Теперь — часть меня. Не крови — для такого простого обряда излишне. Внимания. Сосредоточения. Сложил ладони над чашей, закрыл очи. Внутри, в той тёмной тиши, куда уходил во время обрядов, начал строить образ. Не Алёны. Не обруча. А связи между ними. Тонкой, как паутинка, нити, что вилась между медью и кожей, между даром и принявшим дар. Представлял эту нить тусклой, ослабшей, но ещё целой. Как она тянется от этих предметов в чаше куда-то во тьму. Моя задача — потянуть за неё, ощутить направление, получить подсказку.

Но внутри была пустота. Звенящая и холодная.

Концентрировался, пытался вызвать то состояние «прислушивания», что приходило раньше легко, как сон. Когда граница между моей памятью и памятью вещи становилась прозрачной, как лёд перед половодьем, и я мог увидеть, почувствовать её историю.
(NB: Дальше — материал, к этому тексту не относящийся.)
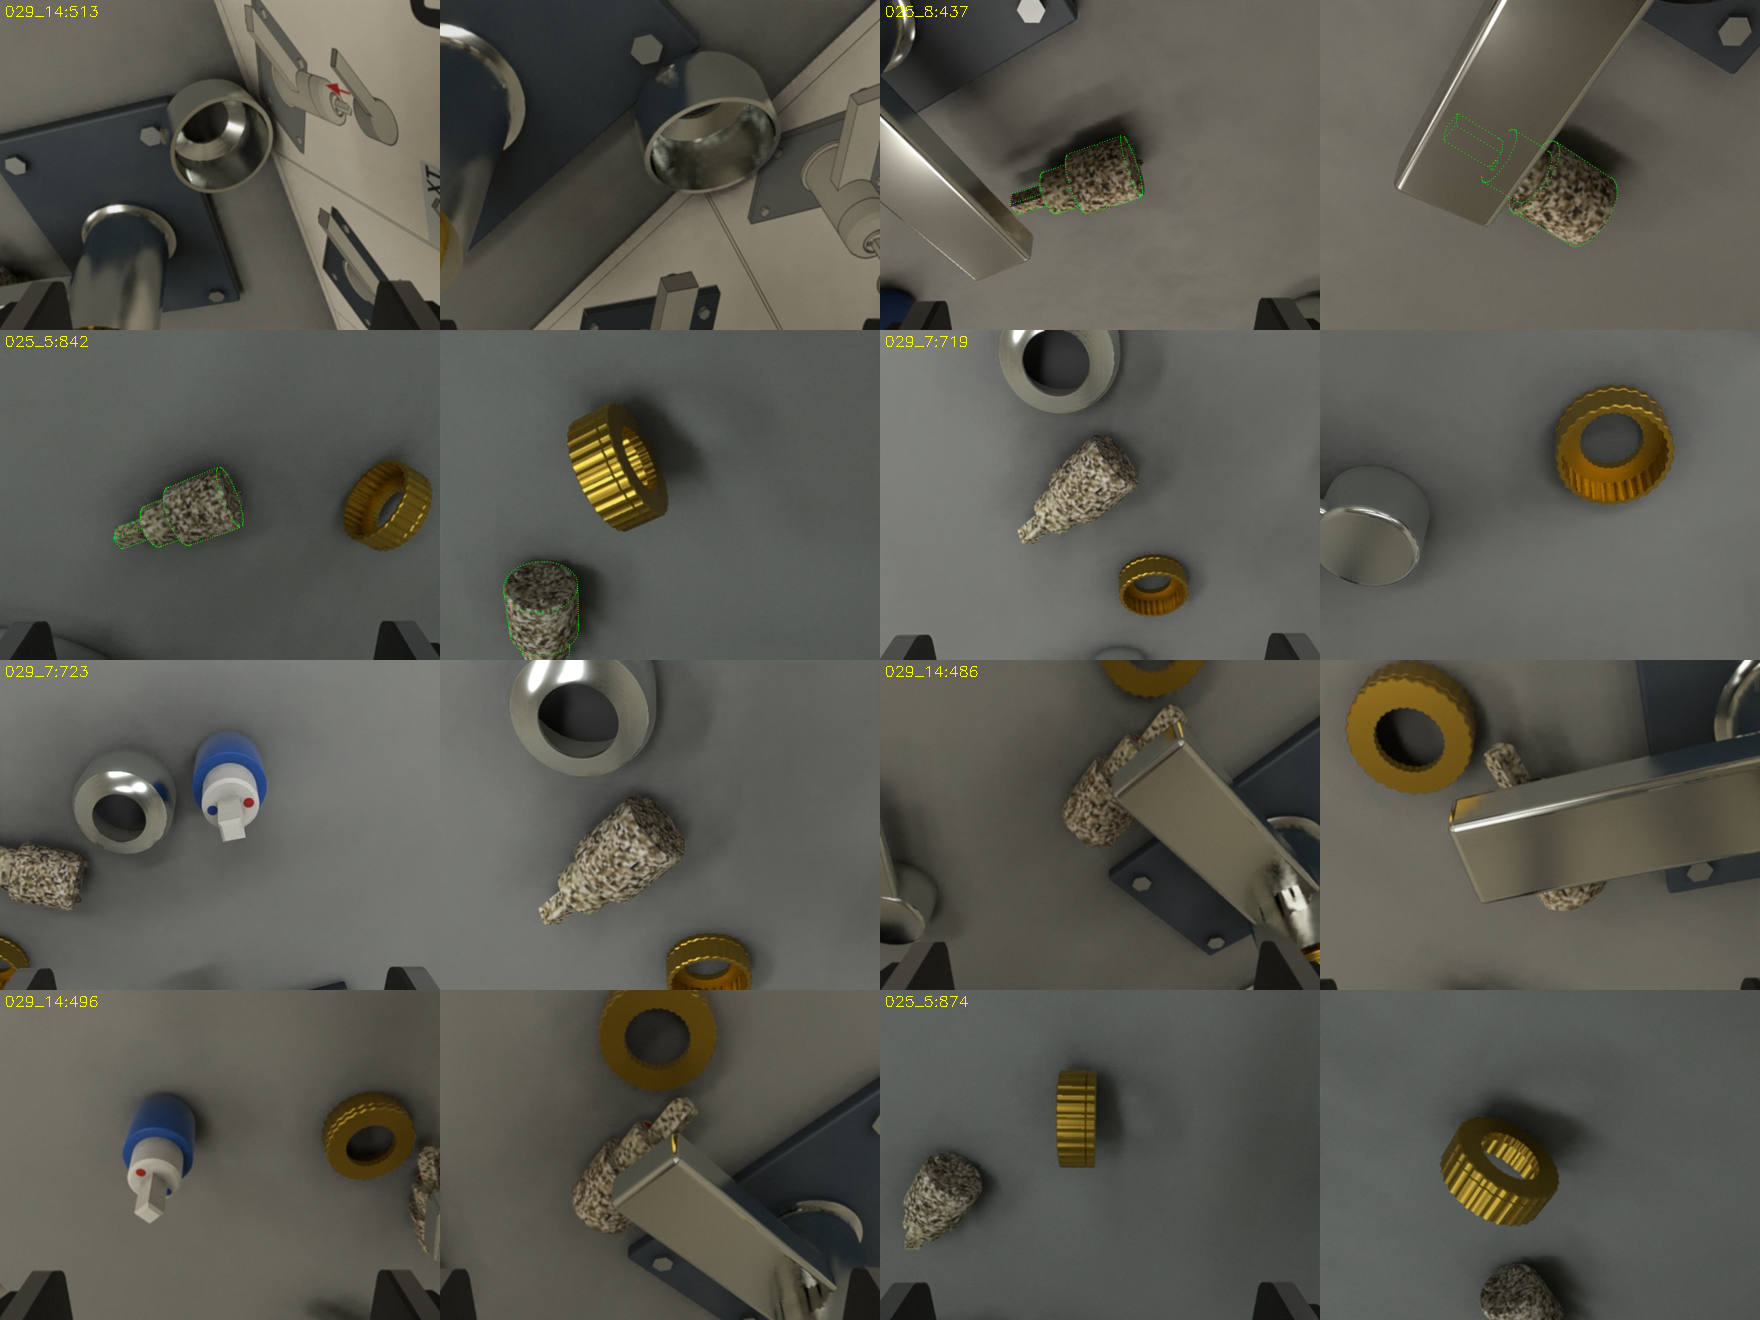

Сегодня эта граница была похожа на толстую, закопчённую слюду. Видел смутные очертания, но не детали. Через неё доносились лишь обрывки: сдавленный смех (Алёны или её матери?), глухой звон меди обо что-то твёрдое, ощущение прохлады на запястье.

Открыл очи. Свеча коптила, пуская чёрную, жирную струйку дыма. Пламя дёргалось, отбрасывая на руки прыгающие тени. Взглянул на воду в чаше. На поверхности плавали обрывки травы, волос, лоскут. Вода была мутной, неживой. Не колебалась в такт дыханию, не показывала образов. Просто вода в глиняной чаше.

Досада, дремавшая во мне, подняла голову. Холодная, острая, как щепка под ногтем. Опять. Будто разучился. Будто канал засорён. Сделал глубокий вдох, пытаясь загнать чувство обратно в глубину. Нет, не засорён. Просто устал. Устал от бесконечных мелких просьб, от этой бесполезной работы по поддержанию иллюзии, что всё работает как надо, что узор цел.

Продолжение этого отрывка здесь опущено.